It was like stepping into the future, some 1980’s science fiction movie – Blade Runner perhaps. Everything was recognizable, yet evolution had somehow seemed to have taken its toll on every tiny aspect of day to day life. It began the moment we sat down on the train, still in awe with the fact that the subway station sold beer, with the press of a button our chairs spun around so the four of us could face each other for the duration of the trip. Perhaps an insignificant detail to some, but for new travellers like us; Tokyo was the future.
Easily the best part of our trip to the capital city of Japan was the fact that I had an old family friend who lived there. Many years ago, when Yoko was still a student, she stayed with my family as part of an exchange program and has remained in close contact with us for over two decades. She was gracious enough to be our local guide around the city but even more importantly meet us at the airport along with her sister, and help us navigate our way through the chaos to our hostel. I doubt we would have made it without her!
Over the next several days, we tried to get as much of Tokyo we could possibly cram into the short time available to us. First it was a day with Yoko and a friend of hers showing us a few of the sights around Asakusa – one of the main districts of the city, and the one we temporarily called home. We checked out Sensō-ji, a Buddhist temple that is not only the oldest temple in the Tokyo, but also one of the largest. Near the temple grounds, Yoko introduced us to takoyaki, delicious balls of fried batter filled with octopus, ginger, and green onions.
Over the following days after parting ways with Yoko, we dove a little deeper into the newly familiar areas of the city.
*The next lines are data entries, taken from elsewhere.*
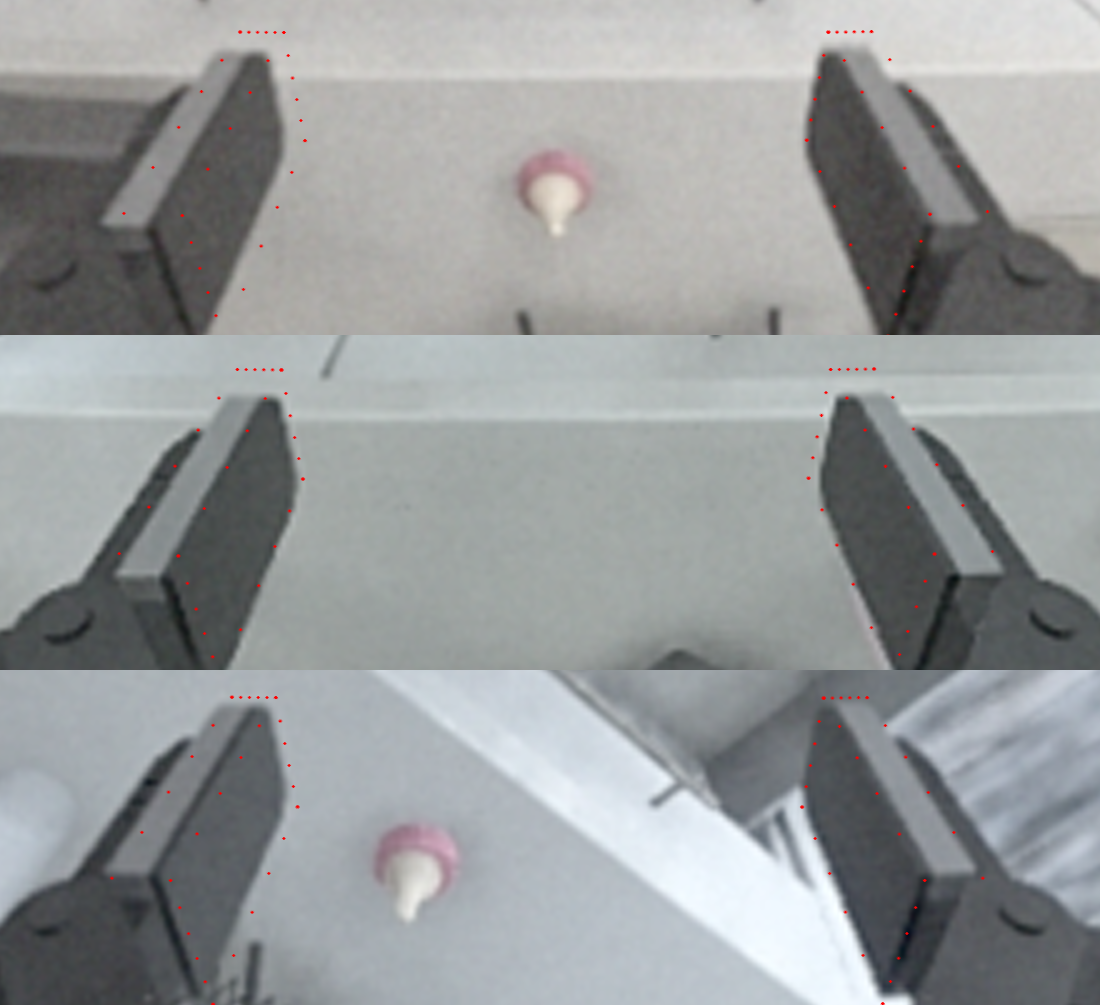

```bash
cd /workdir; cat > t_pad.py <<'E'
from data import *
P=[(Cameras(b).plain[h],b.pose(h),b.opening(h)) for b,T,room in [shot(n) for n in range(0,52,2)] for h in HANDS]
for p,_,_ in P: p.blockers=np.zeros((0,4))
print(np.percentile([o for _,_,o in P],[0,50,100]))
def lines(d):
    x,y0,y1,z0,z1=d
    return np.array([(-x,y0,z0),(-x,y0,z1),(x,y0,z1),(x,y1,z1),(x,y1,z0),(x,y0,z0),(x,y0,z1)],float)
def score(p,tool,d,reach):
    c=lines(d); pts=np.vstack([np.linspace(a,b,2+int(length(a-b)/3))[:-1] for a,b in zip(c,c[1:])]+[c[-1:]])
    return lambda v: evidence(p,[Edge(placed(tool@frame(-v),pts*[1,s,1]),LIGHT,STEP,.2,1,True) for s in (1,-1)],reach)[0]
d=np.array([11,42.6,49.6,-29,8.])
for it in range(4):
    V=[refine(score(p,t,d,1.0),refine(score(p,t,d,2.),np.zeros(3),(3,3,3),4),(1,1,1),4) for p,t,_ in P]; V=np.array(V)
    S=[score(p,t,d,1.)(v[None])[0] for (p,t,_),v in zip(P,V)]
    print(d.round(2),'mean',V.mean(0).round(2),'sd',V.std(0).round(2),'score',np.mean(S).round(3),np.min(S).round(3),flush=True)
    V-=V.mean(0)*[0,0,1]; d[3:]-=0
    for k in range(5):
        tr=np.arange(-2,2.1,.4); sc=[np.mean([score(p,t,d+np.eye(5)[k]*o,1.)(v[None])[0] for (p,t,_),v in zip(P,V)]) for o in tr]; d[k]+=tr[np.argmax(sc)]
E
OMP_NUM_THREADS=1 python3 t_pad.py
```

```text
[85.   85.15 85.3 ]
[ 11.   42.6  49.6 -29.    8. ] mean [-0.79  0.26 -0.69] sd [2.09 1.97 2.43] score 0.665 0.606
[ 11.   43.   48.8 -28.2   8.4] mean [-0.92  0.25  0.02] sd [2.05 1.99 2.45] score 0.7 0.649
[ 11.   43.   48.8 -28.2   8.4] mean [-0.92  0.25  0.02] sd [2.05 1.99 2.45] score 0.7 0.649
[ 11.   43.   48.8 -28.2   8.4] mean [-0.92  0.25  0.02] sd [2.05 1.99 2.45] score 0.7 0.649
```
Returning to Shinjuku first to indulge in the seemingly endless alleys of noisy arcades and steaming restaurants; we sampled many different soups and snacks, each one more fantastic and unique than the one before. Every so often between snacks, we’d take advantage of the beer vending machines spread around the city for a quick refresh before moving onto the next restaurant.
And then it rained and everyone became a magician. A small thunderstorm came out of absolutely nowhere, as did all of the plastic umbrellas. One minute it was sunny while thousands of people moved about their day, the next it was torrential downpour and suddenly everyone was holding a small plastic umbrella, we don’t know where they came from or where they went once the storm soon passed. Out of the masses in the streets, I think Kylee and I were the only two standing hopelessly soaked in the rain.
Comfortably full of the most unique food we’d eaten in our lives until that day, we eventually laid down on the floor of Narita Airport, awaiting our 6am flight to Bangkok.